Se visualizar na marcha é materializar que as vivências contextualizadas nos diversos territórios nacionais é também uma experiência coletiva. É olhar para a outra e sentir unidade. Sendo um espaço criadouro potente, de força e ação não só para as mulheres que estão presentes. Mas uma continuidade de construção no retorno para os seus espaços de atuação. Ampliando e aprofundando as lutas no cotidiano e entorno de vivência dessas mulheres, como relata Ana Benedita-Recife/PE,
“Estou me sentindo muito honrada de estar aqui, vivenciando. Estou emocionada por estar aqui com as minhas iguais (...) e tenho o propósito de na próxima Marcha estar aqui com minha mãe e minha filha.”
Na fala de Ana, vemos que o propósito da marcha é o legado. O pensar além do hoje e sim o que vem depois, reverenciado sempre as que vieram antes de nós, destacando a importância desse diálogo intergeracional. É por isso que este momento se torna tão revigorante: ele reafirma que a luta de hoje constrói bases mais sólidas para as próximas gerações de mulheres negras. Ao marchar, reforçamos que somos muitas e não estamos sós. Criamos uma ponte entre passado, presente e futuro. Como afirma Maria Lúcia-SP
“Essa Marcha mostra a potência das mulheres negras e o que elas são capazes de fazer. O que tem aqui unidas em Brasília neste 25 de novembro é uma representação das forças das mulheres negras de fazer mudar esse cenário.”

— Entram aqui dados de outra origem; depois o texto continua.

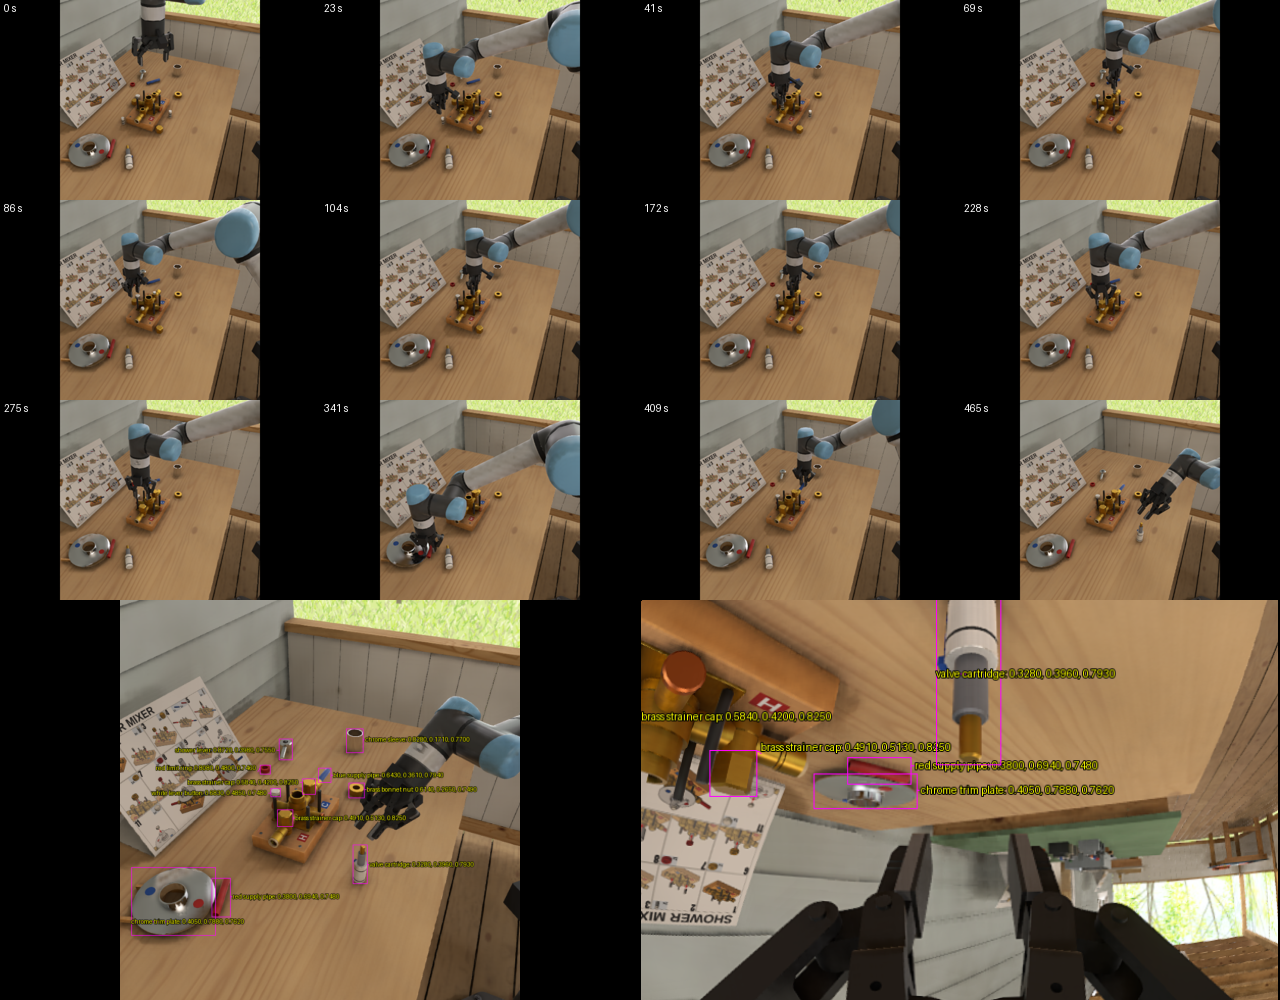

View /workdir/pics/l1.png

Portanto, ser mulher negra na Marcha é reconhecer-se como sujeito político e histórico. É afirmar uma identidade que, apesar de tantas tentativas de silenciamento, resiste e se reinscreve no centro do debate político. Ser, aqui, não é apenas existir: é ocupar espaço, reivindicar direitos e reafirmar a força das que vieram antes de nós, mas que sustenta cada passo. É compreender que cada corpo presente traz consigo uma história, uma luta e uma potência coletiva que transforma territórios, narrativas e futuros possíveis.
Sentir a Marcha é permitir que o encontro com outras mulheres negras desperte emoções profundas: reconhecimento, acolhimento, força e coletividade. É perceber que experiências aparentemente individuais, marcadas pelas desigualdades e pela resistência cotidiana, ganham sentido coletivo quando se cruzam. No sentir, nasce a certeza de que não caminhamos só; que nossa dor encontra eco, e nossa potência, espelho. A emoção que atravessa a Marcha revela a dimensão afetiva da luta, onde corpo, memória e ancestralidade se entrelaçam.
Marcha é integrar-se a uma trama contínua que conecta passado, presente e futuro. É perceber que fazemos parte de uma comunidade que não apenas reivindica, mas também cria caminhos, redes e possibilidades para as próximas gerações. É carregar no corpo a memória das que vieram antes e, ao mesmo tempo, abrir espaço para as que virão. Na Marcha, o pertencimento é um ato político: é declarar que somos muitas, diversas, vivas.